The following appeared in the Record Last Sunday – The more detailed Policy Brief is well worth reading and can be downloaded here.
Canadian Parliamentarians soon will have the opportunity to debate the merits of Canada’s military and other assistance to the UN-sanctioned intervention in Mali.
To increase the possibility of successfully contributing to stability in Mali and the broader region, certain principles should be followed in making operational decisions about Canada’s current engagement.
First and foremost, the needs of Mali — rather than Canada’s own self-defined interests or those of its NATO allies — must be in Canada’s strategic sights.

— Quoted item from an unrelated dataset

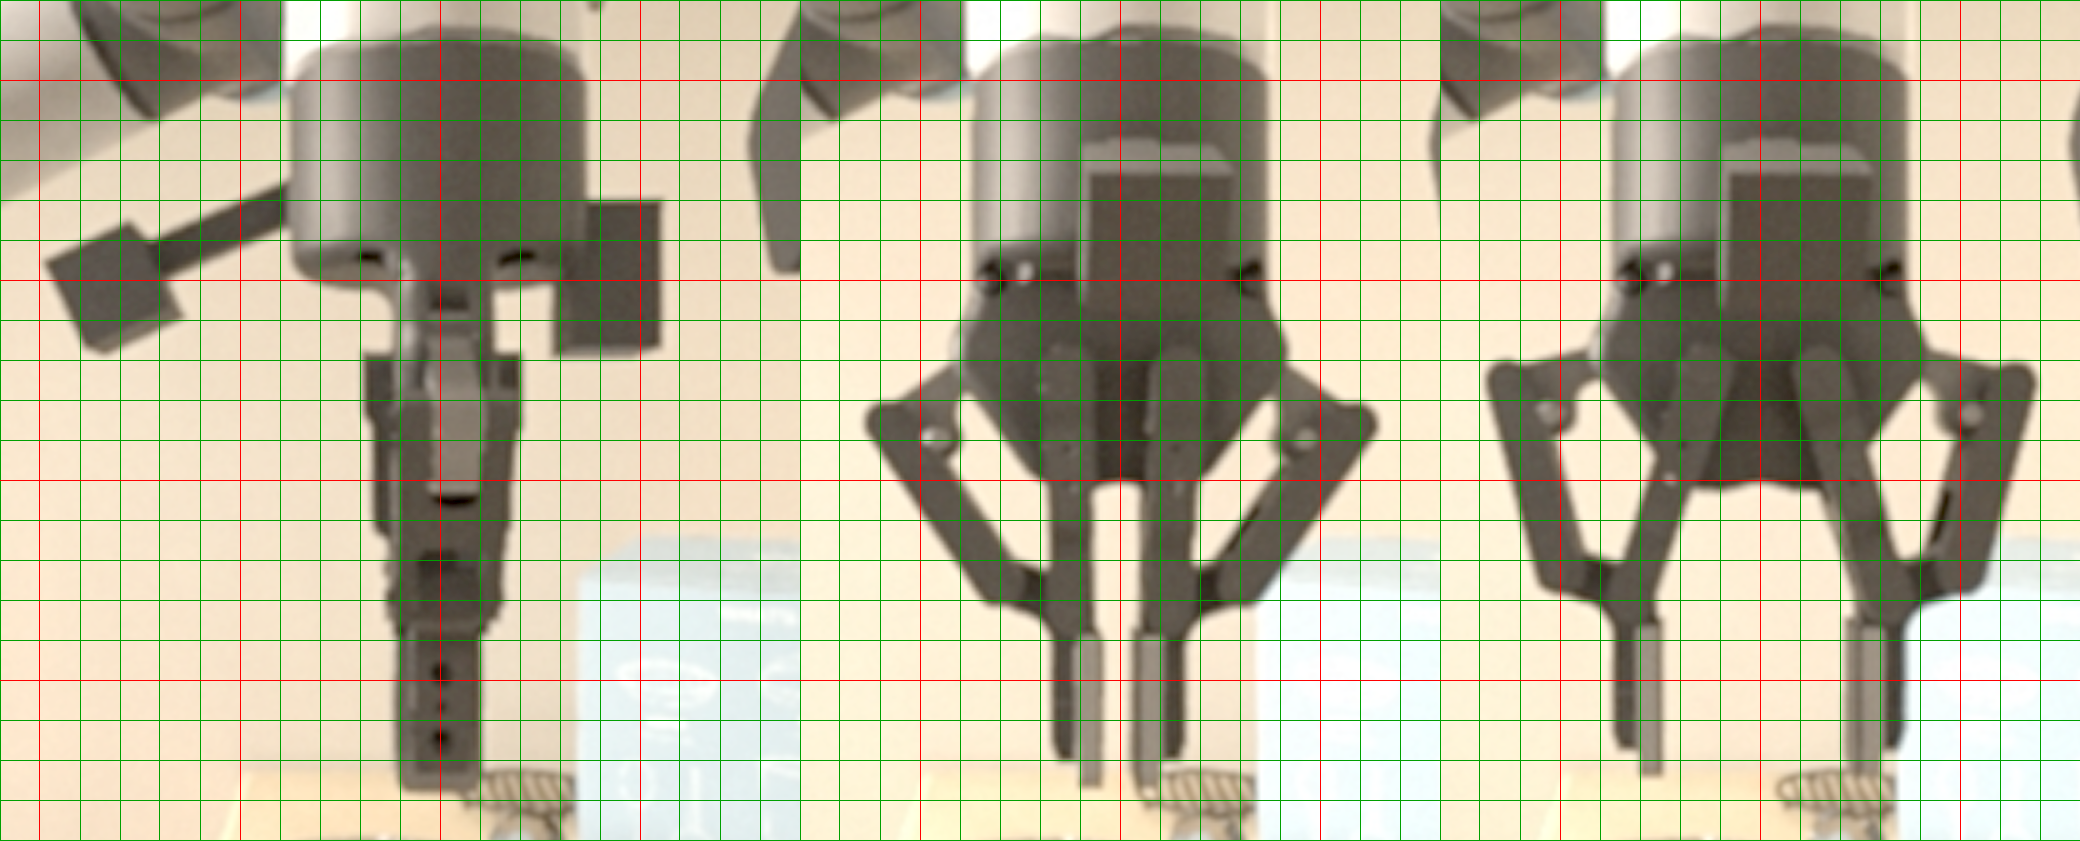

Combating terrorism, joining coalitions of the willing — in this case led by France — and even responding with troops to a UN Security Council resolution do not, in and of themselves, provide a sure rationale and guidance on where and how Canada can best make its contribution to Mali’s longer-term security.
As we are still learning from Canada’s extensive military engagement in Afghanistan and its more recent but limited air support to operations in Libya, battling terrorists and autocrats under the authority of a UN Security Council resolution does not guarantee success or sustainable political stability in fragile or weak states.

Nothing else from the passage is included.